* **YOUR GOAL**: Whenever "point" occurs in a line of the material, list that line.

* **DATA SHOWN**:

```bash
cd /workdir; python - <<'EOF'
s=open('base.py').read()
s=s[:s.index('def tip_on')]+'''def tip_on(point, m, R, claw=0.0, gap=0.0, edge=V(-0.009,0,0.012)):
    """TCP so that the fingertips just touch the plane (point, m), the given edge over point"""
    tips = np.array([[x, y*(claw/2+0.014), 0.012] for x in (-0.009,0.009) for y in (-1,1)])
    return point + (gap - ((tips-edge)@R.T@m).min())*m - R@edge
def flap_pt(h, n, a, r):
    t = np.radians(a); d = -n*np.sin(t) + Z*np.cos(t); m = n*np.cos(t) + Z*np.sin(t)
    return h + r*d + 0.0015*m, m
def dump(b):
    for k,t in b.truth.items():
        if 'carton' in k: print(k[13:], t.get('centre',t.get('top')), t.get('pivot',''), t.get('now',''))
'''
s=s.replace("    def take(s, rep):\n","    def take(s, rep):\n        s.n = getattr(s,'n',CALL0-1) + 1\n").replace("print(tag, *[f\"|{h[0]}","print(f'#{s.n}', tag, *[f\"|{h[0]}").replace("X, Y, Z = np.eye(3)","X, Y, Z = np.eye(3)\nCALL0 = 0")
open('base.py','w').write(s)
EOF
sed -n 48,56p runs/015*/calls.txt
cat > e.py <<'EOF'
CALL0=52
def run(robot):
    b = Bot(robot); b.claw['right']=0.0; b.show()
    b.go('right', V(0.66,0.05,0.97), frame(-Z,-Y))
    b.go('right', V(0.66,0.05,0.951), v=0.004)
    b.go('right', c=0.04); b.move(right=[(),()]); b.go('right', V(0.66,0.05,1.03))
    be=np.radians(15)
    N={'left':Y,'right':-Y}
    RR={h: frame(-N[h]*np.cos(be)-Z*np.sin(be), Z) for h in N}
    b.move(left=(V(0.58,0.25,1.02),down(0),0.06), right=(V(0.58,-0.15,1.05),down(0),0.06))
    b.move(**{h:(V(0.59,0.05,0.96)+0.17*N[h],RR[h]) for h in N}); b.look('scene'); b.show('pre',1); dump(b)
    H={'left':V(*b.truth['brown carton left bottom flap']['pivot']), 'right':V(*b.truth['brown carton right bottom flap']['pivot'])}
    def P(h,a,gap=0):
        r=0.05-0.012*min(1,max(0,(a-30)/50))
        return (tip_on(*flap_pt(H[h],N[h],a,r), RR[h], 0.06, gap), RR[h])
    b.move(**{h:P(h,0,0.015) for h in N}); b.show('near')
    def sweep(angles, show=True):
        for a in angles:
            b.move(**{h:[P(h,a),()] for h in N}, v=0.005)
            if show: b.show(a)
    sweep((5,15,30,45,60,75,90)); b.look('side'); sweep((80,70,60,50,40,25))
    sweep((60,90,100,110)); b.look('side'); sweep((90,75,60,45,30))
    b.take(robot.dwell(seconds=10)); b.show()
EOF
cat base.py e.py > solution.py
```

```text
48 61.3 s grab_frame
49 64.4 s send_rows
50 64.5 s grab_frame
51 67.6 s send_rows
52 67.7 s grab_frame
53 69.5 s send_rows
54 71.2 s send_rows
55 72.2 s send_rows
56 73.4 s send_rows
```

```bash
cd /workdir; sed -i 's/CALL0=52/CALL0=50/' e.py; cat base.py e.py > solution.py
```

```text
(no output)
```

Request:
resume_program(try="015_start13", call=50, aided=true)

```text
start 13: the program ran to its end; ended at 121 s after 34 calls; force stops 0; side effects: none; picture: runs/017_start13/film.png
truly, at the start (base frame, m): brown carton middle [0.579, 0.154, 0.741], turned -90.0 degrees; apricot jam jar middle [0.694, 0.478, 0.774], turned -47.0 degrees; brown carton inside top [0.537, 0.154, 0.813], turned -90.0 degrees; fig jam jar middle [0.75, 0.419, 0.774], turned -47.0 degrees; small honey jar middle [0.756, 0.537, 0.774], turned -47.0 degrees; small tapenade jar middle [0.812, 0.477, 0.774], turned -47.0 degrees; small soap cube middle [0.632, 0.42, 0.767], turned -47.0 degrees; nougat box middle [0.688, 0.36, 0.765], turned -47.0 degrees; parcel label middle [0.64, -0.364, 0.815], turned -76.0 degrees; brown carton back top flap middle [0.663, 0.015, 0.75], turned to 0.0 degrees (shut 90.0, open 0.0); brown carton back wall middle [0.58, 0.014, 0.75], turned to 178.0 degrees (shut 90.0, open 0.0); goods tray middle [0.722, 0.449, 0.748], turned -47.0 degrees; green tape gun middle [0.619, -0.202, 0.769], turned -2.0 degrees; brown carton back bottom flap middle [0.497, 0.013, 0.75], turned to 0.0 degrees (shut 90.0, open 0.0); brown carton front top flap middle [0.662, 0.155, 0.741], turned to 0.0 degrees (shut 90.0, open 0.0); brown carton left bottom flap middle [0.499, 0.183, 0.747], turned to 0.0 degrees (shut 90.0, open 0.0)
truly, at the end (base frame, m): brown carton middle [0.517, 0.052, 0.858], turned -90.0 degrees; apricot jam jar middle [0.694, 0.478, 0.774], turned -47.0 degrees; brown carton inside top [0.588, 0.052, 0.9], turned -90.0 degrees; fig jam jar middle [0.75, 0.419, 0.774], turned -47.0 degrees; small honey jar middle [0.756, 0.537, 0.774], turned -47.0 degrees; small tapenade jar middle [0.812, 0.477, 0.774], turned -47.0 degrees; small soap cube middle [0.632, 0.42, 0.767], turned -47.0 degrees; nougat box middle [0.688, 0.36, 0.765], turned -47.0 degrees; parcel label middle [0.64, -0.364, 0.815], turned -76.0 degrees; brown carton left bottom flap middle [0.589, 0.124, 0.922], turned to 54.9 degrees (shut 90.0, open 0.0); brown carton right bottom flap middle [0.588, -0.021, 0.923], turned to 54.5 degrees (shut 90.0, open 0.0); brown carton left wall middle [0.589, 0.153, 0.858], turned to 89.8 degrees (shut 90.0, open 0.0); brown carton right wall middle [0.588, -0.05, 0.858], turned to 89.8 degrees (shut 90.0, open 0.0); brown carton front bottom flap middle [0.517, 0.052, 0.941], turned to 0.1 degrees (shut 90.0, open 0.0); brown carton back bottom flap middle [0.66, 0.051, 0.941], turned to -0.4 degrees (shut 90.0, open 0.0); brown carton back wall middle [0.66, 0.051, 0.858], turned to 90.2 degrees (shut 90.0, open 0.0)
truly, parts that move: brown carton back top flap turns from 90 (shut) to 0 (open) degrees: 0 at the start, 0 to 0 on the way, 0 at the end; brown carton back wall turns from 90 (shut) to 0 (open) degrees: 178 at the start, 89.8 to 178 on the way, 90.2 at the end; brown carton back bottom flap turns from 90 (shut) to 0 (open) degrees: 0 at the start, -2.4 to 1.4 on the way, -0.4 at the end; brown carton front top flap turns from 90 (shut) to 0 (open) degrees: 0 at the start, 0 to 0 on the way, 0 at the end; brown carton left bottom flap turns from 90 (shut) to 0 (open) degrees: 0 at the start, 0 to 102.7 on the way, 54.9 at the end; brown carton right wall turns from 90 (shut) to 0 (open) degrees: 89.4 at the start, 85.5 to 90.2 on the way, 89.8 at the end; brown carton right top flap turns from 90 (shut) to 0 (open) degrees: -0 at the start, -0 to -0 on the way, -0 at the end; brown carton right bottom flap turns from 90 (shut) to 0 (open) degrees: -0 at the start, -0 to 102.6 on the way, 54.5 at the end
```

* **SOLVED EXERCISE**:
s=s[:s.index('def tip_on')]+'''def tip_on(point, m, R, claw=0.0, gap=0.0, edge=V(-0.009,0,0.012)):
    """TCP so that the fingertips just touch the plane (point, m), the given edge over point"""
    return point + (gap - ((tips-edge)@R.T@m).min())*m - R@edge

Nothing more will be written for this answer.